First we have Bishop Mark Davies putting an orthodox stamp on Shrewsbury Diocese, then his Lordship's right hand man, Monsignor Philip Egan, an orthodox man according to the pundits is appointed Bishop of poor old Portsmouth Diocese and now, the Bishop of Lancaster, the Rt Reverend Michael Campbell, successor to the acclaimed Archbishop O'Donoghue, has drawn a line in the sand as far as teachers in Catholic schools are concerned and asked them to make a public profession of faith.
This has resulted in shrieks from the left wing press and cries of "McCarthyism rules again".
I don't quite get that; wasn't McCarthy anti communist?
Is it just the act of asking people to come clean about their beliefs that results in such emotive language?
What is wrong, precisely, with wishing to know where those who are in charge of educating and informing the young stand?
Isn't that where the Catholic Education Council and the Bishops of England and Wales have gone so very wrong over the past forty or so years?
They appear to prefer a sort of grey sludge and mediocrity delivery of religious education as opposed to orthodoxy and clarity.
The thing I was always brought up to believe is that theology is black and white, no room for dissembling or equivocation.
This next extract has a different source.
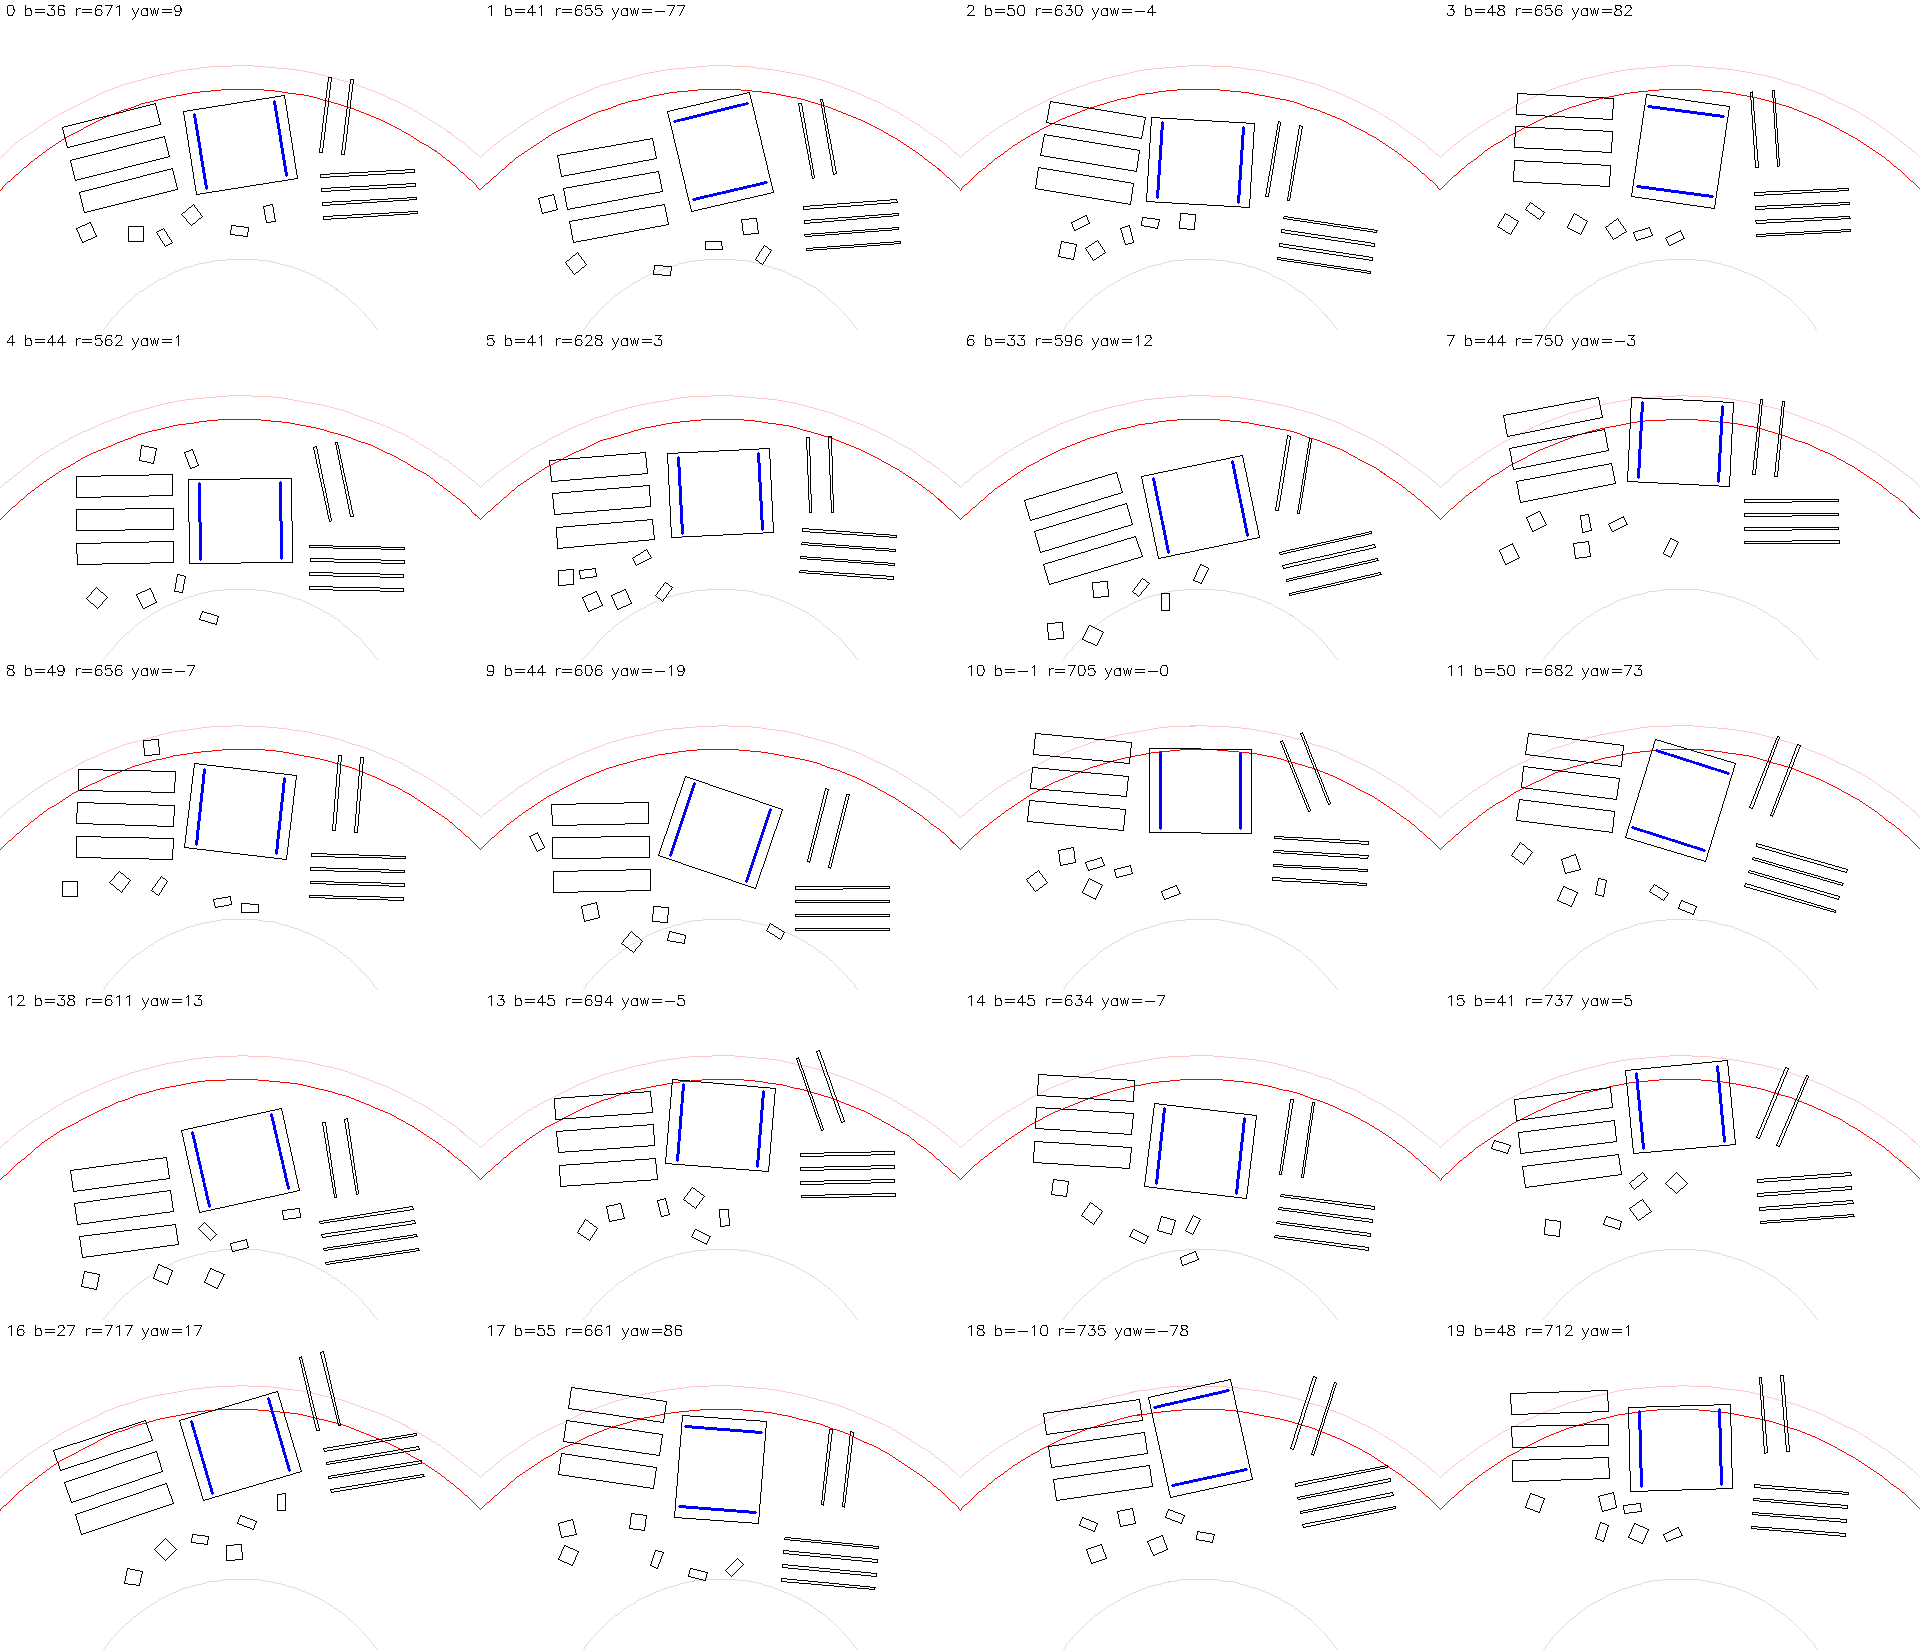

So now, out of circa 28 Bishops in England and Wales, for the first time since Vatican II we appear to have a growing number of good men who are not prepared to toe the party line.
That's getting on for 11% - maybe not a great statistic but a damn sight better than zero.
And, with more appointments looming, and the good offices of the Papal Nuncio, Archbishop Mennini, we may hope to see that number of good men increase dramatically.
Who knows, given time and the works of the Holy Spirit, the magic circle could disappear in a puff of smoke?